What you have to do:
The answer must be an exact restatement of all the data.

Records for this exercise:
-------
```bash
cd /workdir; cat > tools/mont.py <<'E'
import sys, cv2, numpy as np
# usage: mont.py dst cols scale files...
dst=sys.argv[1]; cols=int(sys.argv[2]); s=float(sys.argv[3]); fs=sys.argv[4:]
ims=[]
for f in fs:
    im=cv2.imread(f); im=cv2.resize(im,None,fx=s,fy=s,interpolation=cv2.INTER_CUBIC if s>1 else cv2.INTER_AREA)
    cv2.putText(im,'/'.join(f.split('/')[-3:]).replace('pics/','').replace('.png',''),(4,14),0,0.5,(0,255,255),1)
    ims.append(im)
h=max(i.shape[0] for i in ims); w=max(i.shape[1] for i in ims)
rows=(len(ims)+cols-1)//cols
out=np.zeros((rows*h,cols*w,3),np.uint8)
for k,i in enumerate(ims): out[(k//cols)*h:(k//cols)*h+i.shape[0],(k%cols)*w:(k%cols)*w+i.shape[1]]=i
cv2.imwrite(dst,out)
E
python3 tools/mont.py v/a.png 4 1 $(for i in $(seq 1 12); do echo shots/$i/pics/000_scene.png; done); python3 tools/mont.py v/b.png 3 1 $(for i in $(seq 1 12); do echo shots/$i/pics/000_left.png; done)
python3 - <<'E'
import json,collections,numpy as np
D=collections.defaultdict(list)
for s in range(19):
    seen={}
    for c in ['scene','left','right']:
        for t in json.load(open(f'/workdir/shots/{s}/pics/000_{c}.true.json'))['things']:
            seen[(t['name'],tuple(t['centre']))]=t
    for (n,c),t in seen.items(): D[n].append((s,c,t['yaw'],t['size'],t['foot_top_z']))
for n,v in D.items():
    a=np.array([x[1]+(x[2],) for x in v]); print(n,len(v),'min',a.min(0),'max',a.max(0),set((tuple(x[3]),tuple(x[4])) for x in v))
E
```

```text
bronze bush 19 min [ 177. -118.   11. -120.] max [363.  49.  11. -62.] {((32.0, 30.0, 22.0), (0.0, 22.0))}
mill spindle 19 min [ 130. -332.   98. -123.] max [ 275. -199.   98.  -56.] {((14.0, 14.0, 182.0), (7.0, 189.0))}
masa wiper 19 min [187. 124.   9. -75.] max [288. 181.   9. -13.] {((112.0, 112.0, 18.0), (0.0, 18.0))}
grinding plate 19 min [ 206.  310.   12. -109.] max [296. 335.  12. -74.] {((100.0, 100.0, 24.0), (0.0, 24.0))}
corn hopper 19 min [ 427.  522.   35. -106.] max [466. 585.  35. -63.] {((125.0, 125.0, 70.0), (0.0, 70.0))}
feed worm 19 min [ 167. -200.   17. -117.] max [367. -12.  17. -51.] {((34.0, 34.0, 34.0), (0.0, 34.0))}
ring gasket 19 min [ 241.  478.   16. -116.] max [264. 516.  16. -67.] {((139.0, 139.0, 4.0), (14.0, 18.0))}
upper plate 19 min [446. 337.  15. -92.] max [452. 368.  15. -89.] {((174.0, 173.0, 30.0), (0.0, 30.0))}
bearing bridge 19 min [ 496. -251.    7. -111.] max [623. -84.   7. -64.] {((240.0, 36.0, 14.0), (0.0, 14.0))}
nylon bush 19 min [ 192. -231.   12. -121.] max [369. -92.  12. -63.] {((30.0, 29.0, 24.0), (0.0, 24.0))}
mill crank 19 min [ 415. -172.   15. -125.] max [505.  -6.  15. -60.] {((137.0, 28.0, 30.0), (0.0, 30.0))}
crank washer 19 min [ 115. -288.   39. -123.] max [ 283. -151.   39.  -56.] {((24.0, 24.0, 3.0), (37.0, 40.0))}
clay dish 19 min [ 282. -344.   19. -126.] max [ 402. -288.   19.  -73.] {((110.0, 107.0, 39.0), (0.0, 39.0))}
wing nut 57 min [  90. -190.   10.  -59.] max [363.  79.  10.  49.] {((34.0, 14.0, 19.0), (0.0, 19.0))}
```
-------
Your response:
```bash
cd /workdir; cat > tools/mont.py <<'E'
import sys, cv2, numpy as np
# usage: mont.py dst cols scale files...
dst=sys.argv[1]; cols=int(sys.argv[2]); s=float(sys.argv[3]); fs=sys.argv[4:]
ims=[]
for f in fs:
    im=cv2.imread(f); im=cv2.resize(im,None,fx=s,fy=s,interpolation=cv2.INTER_CUBIC if s>1 else cv2.INTER_AREA)
    cv2.putText(im,'/'.join(f.split('/')[-3:]).replace('pics/','').replace('.png',''),(4,14),0,0.5,(0,255,255),1)
    ims.append(im)
h=max(i.shape[0] for i in ims); w=max(i.shape[1] for i in ims)
rows=(len(ims)+cols-1)//cols
out=np.zeros((rows*h,cols*w,3),np.uint8)
for k,i in enumerate(ims): out[(k//cols)*h:(k//cols)*h+i.shape[0],(k%cols)*w:(k%cols)*w+i.shape[1]]=i
cv2.imwrite(dst,out)
E
python3 tools/mont.py v/a.png 4 1 $(for i in $(seq 1 12); do echo shots/$i/pics/000_scene.png; done); python3 tools/mont.py v/b.png 3 1 $(for i in $(seq 1 12); do echo shots/$i/pics/000_left.png; done)
python3 - <<'E'
import json,collections,numpy as np
D=collections.defaultdict(list)
for s in range(19):
    seen={}
    for c in ['scene','left','right']:
        for t in json.load(open(f'/workdir/shots/{s}/pics/000_{c}.true.json'))['things']:
            seen[(t['name'],tuple(t['centre']))]=t
    for (n,c),t in seen.items(): D[n].append((s,c,t['yaw'],t['size'],t['foot_top_z']))
for n,v in D.items():
    a=np.array([x[1]+(x[2],) for x in v]); print(n,len(v),'min',a.min(0),'max',a.max(0),set((tuple(x[3]),tuple(x[4])) for x in v))
E
```

```text
bronze bush 19 min [ 177. -118.   11. -120.] max [363.  49.  11. -62.] {((32.0, 30.0, 22.0), (0.0, 22.0))}
mill spindle 19 min [ 130. -332.   98. -123.] max [ 275. -199.   98.  -56.] {((14.0, 14.0, 182.0), (7.0, 189.0))}
masa wiper 19 min [187. 124.   9. -75.] max [288. 181.   9. -13.] {((112.0, 112.0, 18.0), (0.0, 18.0))}
grinding plate 19 min [ 206.  310.   12. -109.] max [296. 335.  12. -74.] {((100.0, 100.0, 24.0), (0.0, 24.0))}
corn hopper 19 min [ 427.  522.   35. -106.] max [466. 585.  35. -63.] {((125.0, 125.0, 70.0), (0.0, 70.0))}
feed worm 19 min [ 167. -200.   17. -117.] max [367. -12.  17. -51.] {((34.0, 34.0, 34.0), (0.0, 34.0))}
ring gasket 19 min [ 241.  478.   16. -116.] max [264. 516.  16. -67.] {((139.0, 139.0, 4.0), (14.0, 18.0))}
upper plate 19 min [446. 337.  15. -92.] max [452. 368.  15. -89.] {((174.0, 173.0, 30.0), (0.0, 30.0))}
bearing bridge 19 min [ 496. -251.    7. -111.] max [623. -84.   7. -64.] {((240.0, 36.0, 14.0), (0.0, 14.0))}
nylon bush 19 min [ 192. -231.   12. -121.] max [369. -92.  12. -63.] {((30.0, 29.0, 24.0), (0.0, 24.0))}
mill crank 19 min [ 415. -172.   15. -125.] max [505.  -6.  15. -60.] {((137.0, 28.0, 30.0), (0.0, 30.0))}
crank washer 19 min [ 115. -288.   39. -123.] max [ 283. -151.   39.  -56.] {((24.0, 24.0, 3.0), (37.0, 40.0))}
clay dish 19 min [ 282. -344.   19. -126.] max [ 402. -288.   19.  -73.] {((110.0, 107.0, 39.0), (0.0, 39.0))}
wing nut 57 min [  90. -190.   10.  -59.] max [363.  79.  10.  49.] {((34.0, 14.0, 19.0), (0.0, 19.0))}
```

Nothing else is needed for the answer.